L'œil du jour , Hélé Béji, Elyzad, 2013 (Éd. Maurice Nadeau, 1985) ...,
L'auteure, née à Tunis, agrégée de lettres modernes et professeure de littérature française à Paris revient pour des vacances à Tunis, chez sa grand-mère. A chaque fois, malgré le décalage entre les deux villes, les deux cultures et les deux modes de vie, elle vit avec plaisir ces moments. Elle regarde vivre sa grand-mère, l'écoute lui raconter ses histoires, consciente du fait que lorsqu'elle aura disparu, c'est tout un pan de sa vie à elle qui s'effondrera.

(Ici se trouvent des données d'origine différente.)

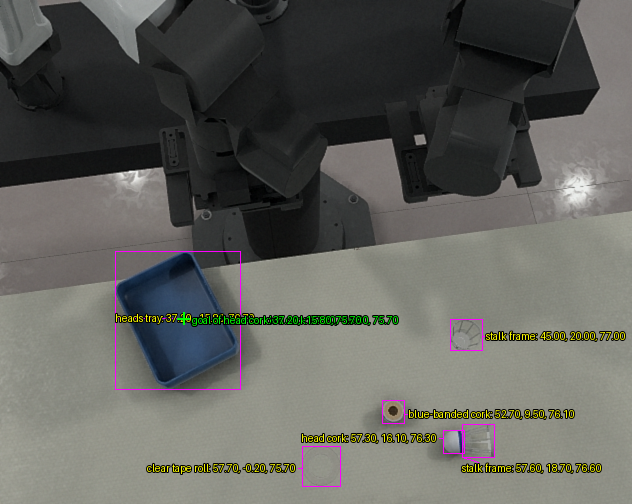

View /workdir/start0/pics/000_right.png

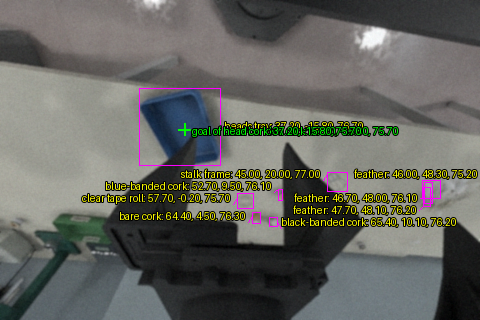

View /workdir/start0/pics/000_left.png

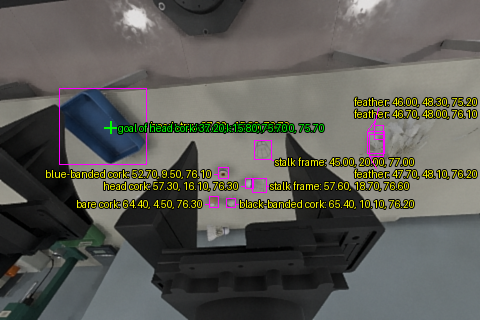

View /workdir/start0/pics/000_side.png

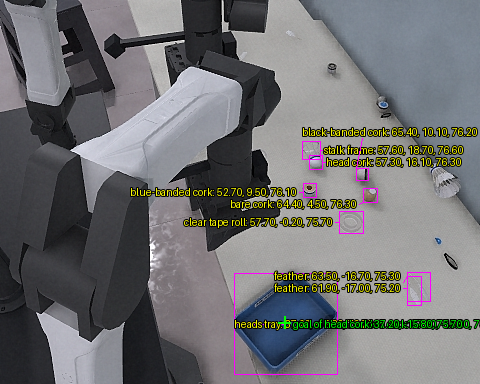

Lorsque Zazy m'a proposé gentiment de me prêter ce livre, vu ce qu'elle en avait dit, je n'ai pu qu'accepter. Et bien m'en a pris. Quel texte ! Bon, je relève quand même des longueurs, mais on les pardonne tellement le bouquin est beau, bourré de poésie, de belles phrases, belles et longues. C'est un livre lent qui s'attarde sur les couleurs et les sensations, sur les paysages et les constructions, sur les lieux et les gens : "Au fond du patio, sur la droite apparaît la soubrette de grand-mère, celle que j'ai envie de surnommer la négresse d'Olympia, car elle semble être la jumelle de la servante d'Olympia peinte par Manet, debout derrière sa maîtresse avec la même éternité que l'autre derrière ma grand-mère, dont la corpulence assez fondue par l'âge se retrouve entière chez la servante, rehaussée par la ferme puissance de la jeunesse, que la couleur noire polit d'un brillant supplémentaire, comme un émail sur les arabesques d'une haute jarre." (p.41) Lorsqu'elle revient à Tunis, l'auteure observe et écrit dans le bureau de son grand-père. Elle écoute aussi les histoires de sa grand-mère et des amis d'icelle. Tous lui racontent le Tunis de son enfance et de la leur, le Tunis qui disparaît au profit d'une ville plus moderne qui perd de son charme à leurs yeux.
C'est un très beau texte qui mérite attention et persévérance, qui se mérite comme on dit parfois. La longueur des phrases, la lenteur du propos, peuvent en rebuter plus d'un, ce qui serait fort dommage, qui pourrait rater un passage tel ce suivant : "Je sens couler sur mon visage, par la fenêtre ouverte de la voiture, un onguent de chaleur, de lumière condensées, une moiteur thérapeutique, et comme nous venons de survoler les vergers les plus beaux de la capitale, je me plais à croire que les effluves d'orangers qui forment leur dernier rideau d'arbres juste avant la piste d'atterrissage parviennent jusqu'ici et me distillent grâce au vent qui balaye le terre-plein les essences florales que je retrouverai dans quelques instants dans la fiasques ventrues habillées de tricot rose, sur l'armoire de ma grand-mère, derrière la crénelure du bois comme une fortification, et dont une autre paire jumelle en laine bleue m'attend aussi sur la commode de ma chambre, formant ensemble une famille de quadruplés." (p.75
Une écriture fine et délicate pour un livre qui ne l'est pas moins, toujours bien présenté chez Elyzad, même dans la collection poche : un soin très particulier pour des livres qu'on aime tenir en mains. Une réédition bien vue d'un livre écrit en 1985.